My first go round on SLT, I did not feel I ever really got to grips with a system for organising myself. I’d always been pretty good at keeping to deadlines and getting things done without need for a system in my previous roles, so didn’t really take this aspect of the role as seriously as I should have done (probably some youthful arrogance in there as well, I’d suggest). But this meant I’d make mistakes like book a meeting at the same time as I had an On Call slot, for example. Ultimately, not good enough. This time around, I’m clear I’ve got to be much more on top of this aspect of my ‘game’.

These are some of the things I’m trying to do to make sure my levels of self-organisation are as strong as they can be:

· I’ve created a Trello account to start listing my jobs that I’ve got to do with deadlines. This is helping me to think through the stages of a task.

· I’ve started creating a weekly self-agenda, just mapping out my week so I know where I’m meant to be at any one time, so I can work out what time I have left over to get my various jobs done.

· I’ve been consulting the whole school calendar to make sure I know what meetings are on, in advance.

· I’ve got my timetable clocked into my Calendar on my phone, and I try to upload my various meeting slots, such as line management, into those as well.

· I pester the SLT WhatsApp group with annoying questions like ‘Can I check what meetings are on this week’ to make sure I’ve read the calendar properly.

· Using reminders on my phone when I want to chase up something a couple of weeks down the line.

· Making sure I’ve confirmed key deadlines with the right people, so we both have clarity over the timescales we’re working to.

The key point here is that I want my organisation to lead to preparation. For example, I know I’ve got a Line Management meeting with the Head of English on Wednesday, so I can start thinking about what I want to discuss and get that sent out to him by the end of Monday so I’ve given him some advance notice and so I can feel prepared to make that time as useful as possible for both parties.

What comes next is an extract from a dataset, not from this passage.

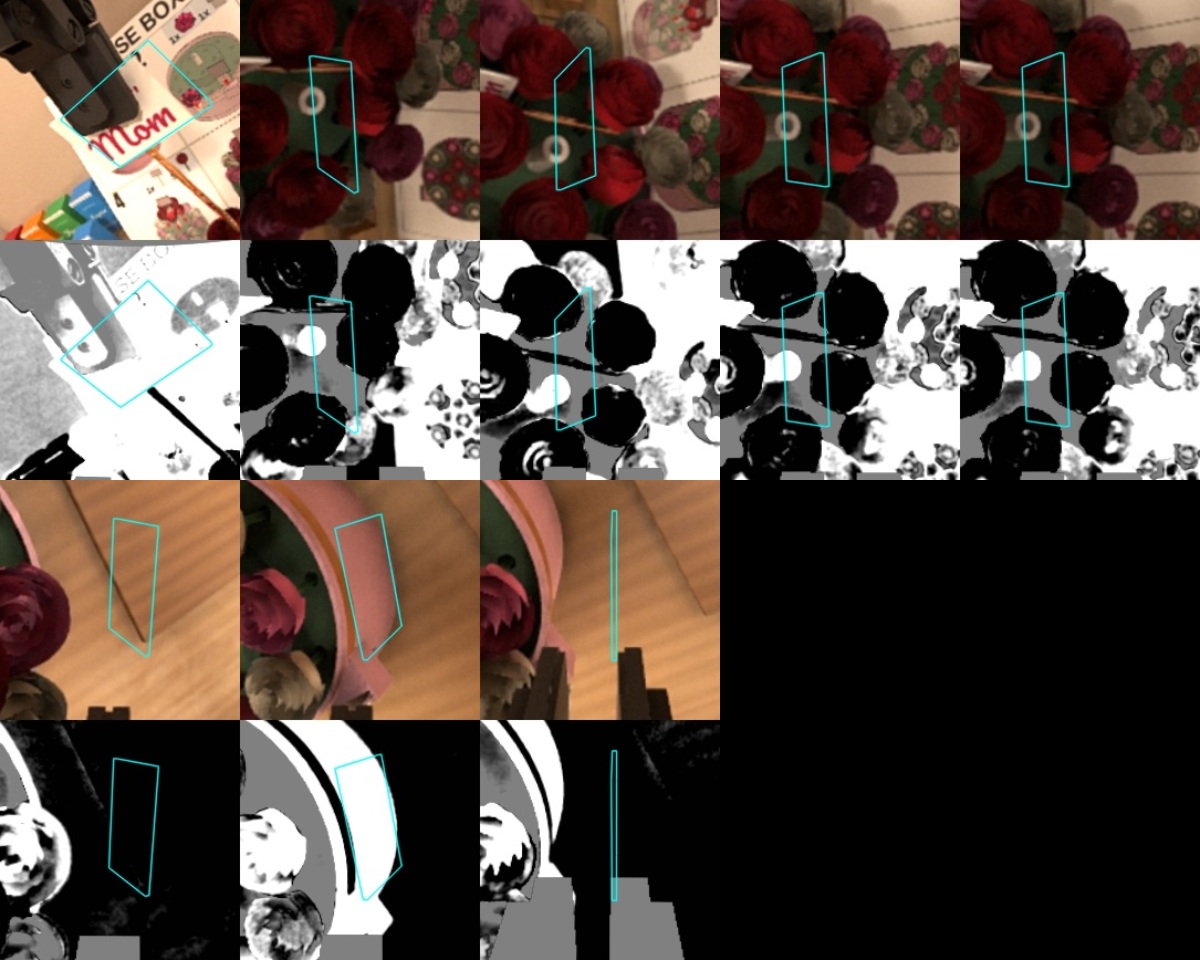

I know there’s been discussion in the past about the most tiring roles in a school, or whether being on SLT is more demanding than being a mainscale teacher teaching a 5 period day? Now, clearly, they’re BOTH highly demanding. I find the 5 period day physically very tiring, especially if I’ve got big classes or challenging classes. SLT, however, is extremely cognitively demanding. There are so many balls to juggle at any one time, and keeping your eye on all of them is very draining, as is rationalising that lots of your job won’t get done on any one day, as is switching modes from one task to another to another fairly rapidly! In addition, as SLT you’ve got to ‘set the weather’, so keeping a positive external demeanour, trying to mask your stresses and strains from everyone else. Giving the impression of composure is, I think, really important, even if you’re not waving but drowning on the inside.

I’m not saying it’s anything revolutionary, and I’m sure there is A LOT more I could do. But organising yourself properly definitely one of the most underrated aspects of leadership. I’d be very interested to hear on twitter what other leaders do to keep themselves on top of their agendas!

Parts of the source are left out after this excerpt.